At the beginning of his/her graduate experience, it would be helpful to meet with the mentee more frequently to ensure that the student is becoming acclimated to graduate school and to reduce any feelings of isolation. At this early stage, mentors should focus on encouraging the student to become part of the graduate community. During the central part of the student’s program, meeting with them at least once or twice per semester would help track progress, resolve issues that have surfaced, and provide general guidance/support. In cases where a student is having substantial difficulty in a particular area, mentors may want to meet with them more frequently. In the last part of the student’s graduate school journey they will need support and guidance around making personal and professional choices. Mentors will likely need to meet with students more frequently as they move through the decision making process regarding research agendas, job searches, relocating families, and other long-term decisions.
How do I work with diverse students?
One of the most basic tenets of working with diverse students is recognizing that there are various dimensions of diversity (i.e. age, ethnic/cultural background, research interests, race, personality, gender) and understanding that individuals bring different perspectives or worldviews to the relationship. This frame of reference allows mentors to value the perspectives of their students in ways that promote mutual trust and respect. Mentoring diverse students requires that mentors be willing to acknowledge that there may be occasions when they do not fully understand the particular experiences of their students, but are nonetheless willing to listen to those stories and provide feedback and support when needed. Mentors must often broaden their own awareness of issues impacting diverse populations in order to provide support and information about resources and specific areas of research that a student may be interested in. The university offers a host of activities that provide opportunities for learning about diverse populations. Mentors should actively participate in these opportunities when they become available. Lastly, mentors should be willing to ask questions and seek guidance when they are faced with an issue they are not familiar with.
How do I manage the relationship if I’m not the advisor?
You can be a mentor to students without being their advisor. Such flexibility benefits both students and faculty, but can also lead to potential complications. First you must respect the advisor’s role in directing the student’s academic program. Offering alternative perspectives, including intellectual ones, is appropriate and valuable. But on intellectual and professional matters, the advisor has to have the last word, and students should never be put in the middle. Likewise, major problems with a student’s academic performance or progress should be brought to the advisor’s attention, even if a student might prefer to discuss them only with you. Finally, do not let yourself become a student’s de facto advisor if the advisor is not doing everything he or she should: you can do an enormous amount of work without receiving any official credit.
How do I maintain professional boundaries?
Mentoring students requires a significant personal commitment to their well-being as it incorporates both academic/professional guidance as well as psychosocial and emotional support. One of the most effective ways to ensure that appropriate boundaries are maintained is to discuss the expectations of both parties early on in the relationship and to periodically re-examine those expectations as the relationship grows. Secondly, it is helpful to encourage students to develop mentoring relationships with more than one person. Having multiple mentors allows students to receive support in a variety of areas (i.e. academic, personal, professional) which lessens the likelihood that a student looks to one person to meet all of their needs. It is also important for mentors to remember that there are other resources on campus that are designed to deal with a host of student needs and should be utilized when appropriate. Finally, mentors need to remember that while graduate students are adults and can be included in activities that might not be appropriate for undergraduate students, there is still a differential in the power structure of this relationship, which all parties need to be mindful of.

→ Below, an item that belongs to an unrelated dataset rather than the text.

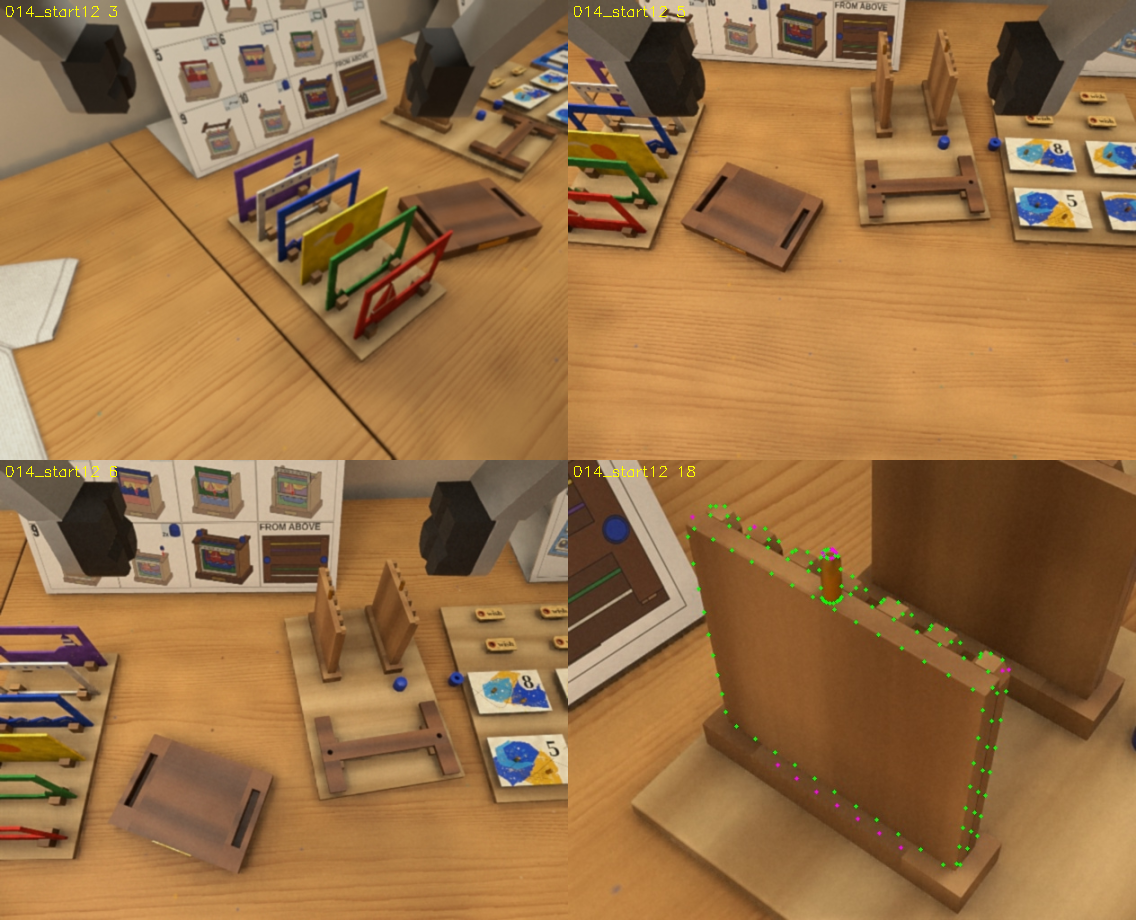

How do I deal with personal situations?
A variety of situations are likely to come up during the course of a mentoring relationship. Addressing these issues in ways that remain professional while also acknowledging the need to balance work and life can be challenging. Modeling how to perform such balancing acts can be a substantial component of being a mentor. At least three categories of personal situations come up often.
The first entails a discrete event or obligation that makes it especially difficult, or even impossible, to meet the obligations of the academic program for a time (i.e. a serious illness or injury for the student or family member, or the birth of a child). In these cases, the most important thing is to make sure the student is aware of relevant policies and resources. In some cases, it can be beneficial to discuss whether it would be better to take some time to focus on resolving the personal issue. Students should always consult with their advisor and/or program head to determine the feasibility of taking time off.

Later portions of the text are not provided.